Endothelial Sema7A plays a major role in promoting leukocyte adhesion and plaque formation in ApoE^−/− mice (A) Mouse thoracic aortas were isolated from Sema7A^−/−ApoE^−/− and Sema7A^+/+ApoE^−/− mice (8-w-old). The exposed endothelium was treated with LPS (5 μg in 2 mL medium per well) for 4 h and cultured with leukocytes from Sema7A^−/−ApoE^−/− or Sema7A^+/+ApoE^−/− mice for 30 min at 37°C. Adhered monocytes on the aortic endothelium were stained with a fluorescence-labeled anti-MOMA-2 antibody (red). Bar = 20 μm.

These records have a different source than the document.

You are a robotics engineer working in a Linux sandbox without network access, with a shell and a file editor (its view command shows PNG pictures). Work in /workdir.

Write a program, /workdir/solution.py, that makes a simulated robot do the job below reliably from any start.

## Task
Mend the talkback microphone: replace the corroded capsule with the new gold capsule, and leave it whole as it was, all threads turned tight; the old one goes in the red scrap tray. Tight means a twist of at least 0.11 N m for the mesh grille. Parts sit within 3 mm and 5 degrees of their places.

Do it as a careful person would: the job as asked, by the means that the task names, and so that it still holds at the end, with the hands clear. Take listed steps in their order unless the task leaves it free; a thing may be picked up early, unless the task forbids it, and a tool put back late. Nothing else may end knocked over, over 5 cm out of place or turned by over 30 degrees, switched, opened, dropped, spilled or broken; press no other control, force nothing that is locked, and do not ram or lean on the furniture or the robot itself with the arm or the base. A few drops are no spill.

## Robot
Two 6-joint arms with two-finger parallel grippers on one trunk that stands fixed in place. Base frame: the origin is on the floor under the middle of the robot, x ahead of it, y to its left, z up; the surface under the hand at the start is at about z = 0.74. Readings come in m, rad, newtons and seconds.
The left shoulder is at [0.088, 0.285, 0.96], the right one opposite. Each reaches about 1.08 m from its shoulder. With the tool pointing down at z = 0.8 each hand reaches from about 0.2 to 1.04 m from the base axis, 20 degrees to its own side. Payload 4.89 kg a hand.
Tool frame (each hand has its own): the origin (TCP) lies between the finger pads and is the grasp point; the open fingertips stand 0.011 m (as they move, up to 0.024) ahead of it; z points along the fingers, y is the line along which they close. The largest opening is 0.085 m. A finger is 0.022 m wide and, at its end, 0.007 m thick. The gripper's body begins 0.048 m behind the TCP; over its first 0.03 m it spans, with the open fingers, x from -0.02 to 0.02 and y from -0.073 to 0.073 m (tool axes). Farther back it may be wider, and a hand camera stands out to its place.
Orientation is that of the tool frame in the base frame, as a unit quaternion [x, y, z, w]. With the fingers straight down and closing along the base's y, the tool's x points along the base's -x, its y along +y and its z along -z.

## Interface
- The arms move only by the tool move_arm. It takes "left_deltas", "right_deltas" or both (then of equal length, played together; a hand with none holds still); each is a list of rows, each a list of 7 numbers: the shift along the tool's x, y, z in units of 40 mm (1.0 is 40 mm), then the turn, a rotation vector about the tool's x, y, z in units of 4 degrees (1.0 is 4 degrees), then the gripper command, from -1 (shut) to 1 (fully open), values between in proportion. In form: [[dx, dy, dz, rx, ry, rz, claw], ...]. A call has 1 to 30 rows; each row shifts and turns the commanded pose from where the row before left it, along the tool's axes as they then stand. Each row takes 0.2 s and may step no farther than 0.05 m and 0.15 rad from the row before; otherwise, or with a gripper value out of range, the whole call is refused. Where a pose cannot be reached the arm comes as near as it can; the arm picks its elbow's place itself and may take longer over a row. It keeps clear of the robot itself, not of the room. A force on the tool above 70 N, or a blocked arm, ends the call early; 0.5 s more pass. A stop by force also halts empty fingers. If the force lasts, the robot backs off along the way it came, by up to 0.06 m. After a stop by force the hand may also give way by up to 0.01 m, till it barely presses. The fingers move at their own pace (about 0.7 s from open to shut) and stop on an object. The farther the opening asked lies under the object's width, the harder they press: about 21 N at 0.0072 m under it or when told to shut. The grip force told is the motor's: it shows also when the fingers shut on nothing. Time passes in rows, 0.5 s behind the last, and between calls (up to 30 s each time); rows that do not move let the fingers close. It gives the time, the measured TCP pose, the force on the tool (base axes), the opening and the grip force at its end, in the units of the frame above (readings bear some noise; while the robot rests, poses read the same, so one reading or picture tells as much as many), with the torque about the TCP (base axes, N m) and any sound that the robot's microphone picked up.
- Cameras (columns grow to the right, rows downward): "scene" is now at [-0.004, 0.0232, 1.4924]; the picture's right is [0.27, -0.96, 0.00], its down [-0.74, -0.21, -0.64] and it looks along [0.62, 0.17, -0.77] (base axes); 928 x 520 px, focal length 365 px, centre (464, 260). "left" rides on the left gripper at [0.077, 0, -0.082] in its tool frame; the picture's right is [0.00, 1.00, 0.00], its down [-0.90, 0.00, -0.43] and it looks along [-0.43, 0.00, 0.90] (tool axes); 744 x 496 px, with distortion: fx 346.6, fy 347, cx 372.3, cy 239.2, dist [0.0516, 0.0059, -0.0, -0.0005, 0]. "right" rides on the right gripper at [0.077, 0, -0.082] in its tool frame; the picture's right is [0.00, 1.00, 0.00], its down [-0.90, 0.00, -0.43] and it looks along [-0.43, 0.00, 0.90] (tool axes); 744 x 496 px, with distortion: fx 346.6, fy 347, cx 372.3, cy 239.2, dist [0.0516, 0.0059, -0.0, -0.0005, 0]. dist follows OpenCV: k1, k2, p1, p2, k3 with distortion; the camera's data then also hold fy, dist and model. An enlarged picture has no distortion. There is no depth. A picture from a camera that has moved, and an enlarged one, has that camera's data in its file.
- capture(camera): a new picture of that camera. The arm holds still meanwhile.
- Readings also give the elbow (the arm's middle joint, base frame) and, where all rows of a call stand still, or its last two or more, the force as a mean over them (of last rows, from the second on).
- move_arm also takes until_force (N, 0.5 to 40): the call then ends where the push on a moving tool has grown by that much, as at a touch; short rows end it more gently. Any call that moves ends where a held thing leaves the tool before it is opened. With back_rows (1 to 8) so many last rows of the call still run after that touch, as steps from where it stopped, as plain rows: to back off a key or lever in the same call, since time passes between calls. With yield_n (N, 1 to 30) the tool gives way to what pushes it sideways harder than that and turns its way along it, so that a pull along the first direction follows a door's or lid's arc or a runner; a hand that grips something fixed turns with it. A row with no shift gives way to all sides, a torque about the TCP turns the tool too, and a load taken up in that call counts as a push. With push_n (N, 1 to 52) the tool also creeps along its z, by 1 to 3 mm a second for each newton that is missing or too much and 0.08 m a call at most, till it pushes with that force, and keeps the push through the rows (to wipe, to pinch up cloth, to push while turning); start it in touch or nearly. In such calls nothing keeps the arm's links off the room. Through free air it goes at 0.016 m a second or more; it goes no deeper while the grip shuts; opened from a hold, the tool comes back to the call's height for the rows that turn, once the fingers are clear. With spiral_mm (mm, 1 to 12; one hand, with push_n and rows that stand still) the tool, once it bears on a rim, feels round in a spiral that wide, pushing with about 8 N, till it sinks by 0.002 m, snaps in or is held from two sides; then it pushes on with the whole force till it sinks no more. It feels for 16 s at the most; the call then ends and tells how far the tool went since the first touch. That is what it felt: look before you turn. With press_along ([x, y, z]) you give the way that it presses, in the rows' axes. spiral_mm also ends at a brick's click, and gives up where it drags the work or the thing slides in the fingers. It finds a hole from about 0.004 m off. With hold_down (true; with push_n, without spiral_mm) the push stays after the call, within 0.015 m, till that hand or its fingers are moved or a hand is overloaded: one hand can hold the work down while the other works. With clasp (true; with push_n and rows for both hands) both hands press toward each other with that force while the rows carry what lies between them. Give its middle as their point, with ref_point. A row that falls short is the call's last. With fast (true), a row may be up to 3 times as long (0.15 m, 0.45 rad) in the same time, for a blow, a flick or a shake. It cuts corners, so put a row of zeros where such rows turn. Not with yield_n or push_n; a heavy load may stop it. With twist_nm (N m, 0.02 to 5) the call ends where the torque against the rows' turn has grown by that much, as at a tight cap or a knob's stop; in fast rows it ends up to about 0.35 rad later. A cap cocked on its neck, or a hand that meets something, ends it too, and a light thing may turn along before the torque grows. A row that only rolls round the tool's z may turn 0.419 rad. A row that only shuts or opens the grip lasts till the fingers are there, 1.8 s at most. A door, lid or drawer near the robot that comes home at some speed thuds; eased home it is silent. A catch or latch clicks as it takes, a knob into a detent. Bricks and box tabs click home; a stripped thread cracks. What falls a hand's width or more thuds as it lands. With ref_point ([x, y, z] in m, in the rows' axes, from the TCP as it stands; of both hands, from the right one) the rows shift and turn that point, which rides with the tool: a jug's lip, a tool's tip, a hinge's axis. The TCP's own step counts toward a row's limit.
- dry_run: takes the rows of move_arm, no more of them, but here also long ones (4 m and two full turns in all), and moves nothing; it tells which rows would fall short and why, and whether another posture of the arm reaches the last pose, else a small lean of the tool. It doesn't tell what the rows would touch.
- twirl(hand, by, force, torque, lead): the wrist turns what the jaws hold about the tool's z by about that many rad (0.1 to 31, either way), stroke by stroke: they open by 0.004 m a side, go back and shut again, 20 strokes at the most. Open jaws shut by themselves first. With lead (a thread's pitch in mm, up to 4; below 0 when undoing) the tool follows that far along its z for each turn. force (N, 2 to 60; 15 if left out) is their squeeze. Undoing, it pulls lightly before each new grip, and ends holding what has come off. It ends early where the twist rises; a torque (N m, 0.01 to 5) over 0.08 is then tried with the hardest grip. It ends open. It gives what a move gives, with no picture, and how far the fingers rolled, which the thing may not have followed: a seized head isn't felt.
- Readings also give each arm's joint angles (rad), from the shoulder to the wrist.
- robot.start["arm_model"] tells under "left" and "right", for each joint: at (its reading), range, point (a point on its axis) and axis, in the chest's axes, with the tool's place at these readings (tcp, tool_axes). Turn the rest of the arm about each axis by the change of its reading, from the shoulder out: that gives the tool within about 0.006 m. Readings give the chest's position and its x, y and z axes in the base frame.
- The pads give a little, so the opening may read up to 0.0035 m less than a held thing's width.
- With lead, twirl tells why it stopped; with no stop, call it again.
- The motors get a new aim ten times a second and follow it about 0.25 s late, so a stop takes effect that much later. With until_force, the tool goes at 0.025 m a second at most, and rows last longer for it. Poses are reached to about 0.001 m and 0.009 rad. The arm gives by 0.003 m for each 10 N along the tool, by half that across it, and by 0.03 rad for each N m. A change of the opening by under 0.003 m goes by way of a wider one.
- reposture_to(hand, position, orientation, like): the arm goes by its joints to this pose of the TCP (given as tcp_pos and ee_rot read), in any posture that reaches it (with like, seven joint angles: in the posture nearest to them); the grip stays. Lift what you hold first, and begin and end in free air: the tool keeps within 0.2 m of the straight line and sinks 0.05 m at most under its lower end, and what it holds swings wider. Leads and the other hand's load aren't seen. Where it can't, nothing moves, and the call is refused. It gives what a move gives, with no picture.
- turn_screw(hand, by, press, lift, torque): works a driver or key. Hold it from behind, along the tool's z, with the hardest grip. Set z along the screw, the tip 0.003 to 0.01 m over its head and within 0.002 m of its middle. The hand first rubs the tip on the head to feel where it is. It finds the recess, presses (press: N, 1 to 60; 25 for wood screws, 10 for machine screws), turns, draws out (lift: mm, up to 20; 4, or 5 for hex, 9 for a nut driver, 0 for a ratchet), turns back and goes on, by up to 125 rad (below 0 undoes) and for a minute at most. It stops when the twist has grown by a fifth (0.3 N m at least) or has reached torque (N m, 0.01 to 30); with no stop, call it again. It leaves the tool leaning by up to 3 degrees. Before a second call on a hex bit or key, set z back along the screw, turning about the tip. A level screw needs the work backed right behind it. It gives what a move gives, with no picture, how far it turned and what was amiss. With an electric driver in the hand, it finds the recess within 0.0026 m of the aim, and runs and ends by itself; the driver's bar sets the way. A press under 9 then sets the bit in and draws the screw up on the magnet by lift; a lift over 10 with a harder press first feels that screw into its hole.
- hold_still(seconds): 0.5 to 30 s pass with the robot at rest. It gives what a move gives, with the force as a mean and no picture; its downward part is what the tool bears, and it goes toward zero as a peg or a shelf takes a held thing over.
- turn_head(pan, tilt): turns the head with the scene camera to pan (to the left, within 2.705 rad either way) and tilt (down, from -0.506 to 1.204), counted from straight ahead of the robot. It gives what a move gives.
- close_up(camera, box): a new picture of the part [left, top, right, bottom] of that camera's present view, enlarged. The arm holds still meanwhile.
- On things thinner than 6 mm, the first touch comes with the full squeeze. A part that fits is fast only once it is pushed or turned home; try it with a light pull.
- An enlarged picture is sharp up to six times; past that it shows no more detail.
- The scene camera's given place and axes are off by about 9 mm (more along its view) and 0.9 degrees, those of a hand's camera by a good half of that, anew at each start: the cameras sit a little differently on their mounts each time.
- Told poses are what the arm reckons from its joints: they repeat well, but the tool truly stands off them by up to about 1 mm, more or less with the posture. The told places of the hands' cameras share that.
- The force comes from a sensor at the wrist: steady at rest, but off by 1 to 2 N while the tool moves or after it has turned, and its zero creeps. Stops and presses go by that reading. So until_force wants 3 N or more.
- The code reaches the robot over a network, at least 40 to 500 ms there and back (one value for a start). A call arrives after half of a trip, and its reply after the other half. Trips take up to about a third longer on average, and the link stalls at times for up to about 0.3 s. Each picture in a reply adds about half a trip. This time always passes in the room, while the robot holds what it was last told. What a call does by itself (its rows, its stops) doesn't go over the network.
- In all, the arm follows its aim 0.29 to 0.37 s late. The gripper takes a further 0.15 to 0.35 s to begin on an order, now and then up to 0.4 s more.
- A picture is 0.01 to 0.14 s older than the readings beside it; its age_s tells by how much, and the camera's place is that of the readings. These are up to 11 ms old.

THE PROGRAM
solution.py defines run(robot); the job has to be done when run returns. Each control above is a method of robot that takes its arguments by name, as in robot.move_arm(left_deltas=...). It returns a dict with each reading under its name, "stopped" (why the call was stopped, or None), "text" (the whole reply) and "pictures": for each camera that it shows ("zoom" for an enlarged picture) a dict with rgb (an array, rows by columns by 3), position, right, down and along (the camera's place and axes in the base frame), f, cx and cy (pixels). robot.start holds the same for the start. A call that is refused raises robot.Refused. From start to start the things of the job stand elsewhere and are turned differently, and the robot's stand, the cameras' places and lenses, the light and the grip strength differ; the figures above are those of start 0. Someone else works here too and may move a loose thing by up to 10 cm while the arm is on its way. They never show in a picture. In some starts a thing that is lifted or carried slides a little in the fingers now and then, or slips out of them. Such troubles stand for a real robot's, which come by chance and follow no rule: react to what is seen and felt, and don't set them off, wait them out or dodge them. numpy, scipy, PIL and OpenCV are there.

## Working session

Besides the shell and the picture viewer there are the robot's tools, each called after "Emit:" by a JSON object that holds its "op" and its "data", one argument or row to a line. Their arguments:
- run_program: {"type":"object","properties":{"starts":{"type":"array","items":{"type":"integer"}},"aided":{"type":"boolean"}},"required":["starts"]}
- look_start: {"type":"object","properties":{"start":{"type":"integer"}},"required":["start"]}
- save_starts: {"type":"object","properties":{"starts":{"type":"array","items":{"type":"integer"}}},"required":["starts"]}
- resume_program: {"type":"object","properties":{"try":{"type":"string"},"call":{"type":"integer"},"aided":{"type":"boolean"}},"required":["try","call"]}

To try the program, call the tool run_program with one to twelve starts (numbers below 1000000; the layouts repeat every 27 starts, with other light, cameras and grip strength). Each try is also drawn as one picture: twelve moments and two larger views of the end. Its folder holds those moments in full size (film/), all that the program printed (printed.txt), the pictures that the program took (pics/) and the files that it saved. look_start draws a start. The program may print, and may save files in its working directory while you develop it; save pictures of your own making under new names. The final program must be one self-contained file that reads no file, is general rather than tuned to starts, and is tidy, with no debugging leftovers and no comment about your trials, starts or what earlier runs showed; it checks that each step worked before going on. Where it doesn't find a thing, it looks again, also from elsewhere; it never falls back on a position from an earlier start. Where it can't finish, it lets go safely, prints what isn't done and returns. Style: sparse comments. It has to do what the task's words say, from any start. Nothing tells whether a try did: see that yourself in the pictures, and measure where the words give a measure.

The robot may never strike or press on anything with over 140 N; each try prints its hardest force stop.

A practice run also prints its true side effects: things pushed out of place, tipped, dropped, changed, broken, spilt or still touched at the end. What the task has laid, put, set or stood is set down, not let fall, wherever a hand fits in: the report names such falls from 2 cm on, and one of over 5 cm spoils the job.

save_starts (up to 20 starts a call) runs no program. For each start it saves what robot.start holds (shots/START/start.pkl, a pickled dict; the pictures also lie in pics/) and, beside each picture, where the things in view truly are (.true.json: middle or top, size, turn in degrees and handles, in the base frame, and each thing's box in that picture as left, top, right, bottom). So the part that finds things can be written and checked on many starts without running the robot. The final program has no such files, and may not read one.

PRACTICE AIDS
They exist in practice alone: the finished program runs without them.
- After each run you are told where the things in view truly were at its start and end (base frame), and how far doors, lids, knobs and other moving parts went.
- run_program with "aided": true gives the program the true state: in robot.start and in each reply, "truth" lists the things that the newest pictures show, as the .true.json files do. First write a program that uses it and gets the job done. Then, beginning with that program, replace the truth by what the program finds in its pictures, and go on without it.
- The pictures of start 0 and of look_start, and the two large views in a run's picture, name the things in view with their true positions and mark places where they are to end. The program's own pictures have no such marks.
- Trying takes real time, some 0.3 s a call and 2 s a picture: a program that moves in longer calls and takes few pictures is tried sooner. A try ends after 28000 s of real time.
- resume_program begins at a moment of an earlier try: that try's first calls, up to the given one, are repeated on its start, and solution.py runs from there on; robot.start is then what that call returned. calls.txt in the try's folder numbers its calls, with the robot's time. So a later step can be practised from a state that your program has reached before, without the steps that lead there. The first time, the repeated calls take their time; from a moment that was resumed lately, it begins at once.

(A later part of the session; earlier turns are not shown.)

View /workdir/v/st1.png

Data are mean ± SEM. Results are representative of ≥3 independent experiments. *P<0.05; ***P<0.001; ****P<0.0001. (B) Sema7A^+/+ApoE^−/− and Sema7A^−/−ApoE^−/− mice were transplanted with Sema7A^+/+ApoE^−/− and Sema7A^−/−ApoE^−/− bone marrow cells and recovered for the following 4 w before subjected to PCL. After additional 2 w on HFD, atherosclerotic lipid deposition (in red) was analyzed by en face Sudan IV-staining. Bar=1 mm. The lesion surface areas were quantified and displayed as the percentage area of the LCA. Data are mean ± SEM (n≥7 mice per group). *P<0.05; **P<0.01; ***P<0.001. DL: donor leukocyte; RA: recipient aorta; D: donor; R: recipient; LCA: left common carotid artery. (C). A proposed model for the role of Sema7A in d-flow-induced endothelial phenotypic changes and leukocyte recruitment in atherogenesis. When exposed to d-flow, endothelial Sema7A expression is upregulated, potentially by the cAMP/CREB pathway. Endothelial Sema7A activates the transcription of ICAM-1/VCAM-1 genes through binding to its receptor integrin α1β1, resulting in FAK/MAPK/NFκB signaling pathway activation and the recruitment of leukocytes into atherosclerotic lesions. D-flow: disturbed flow.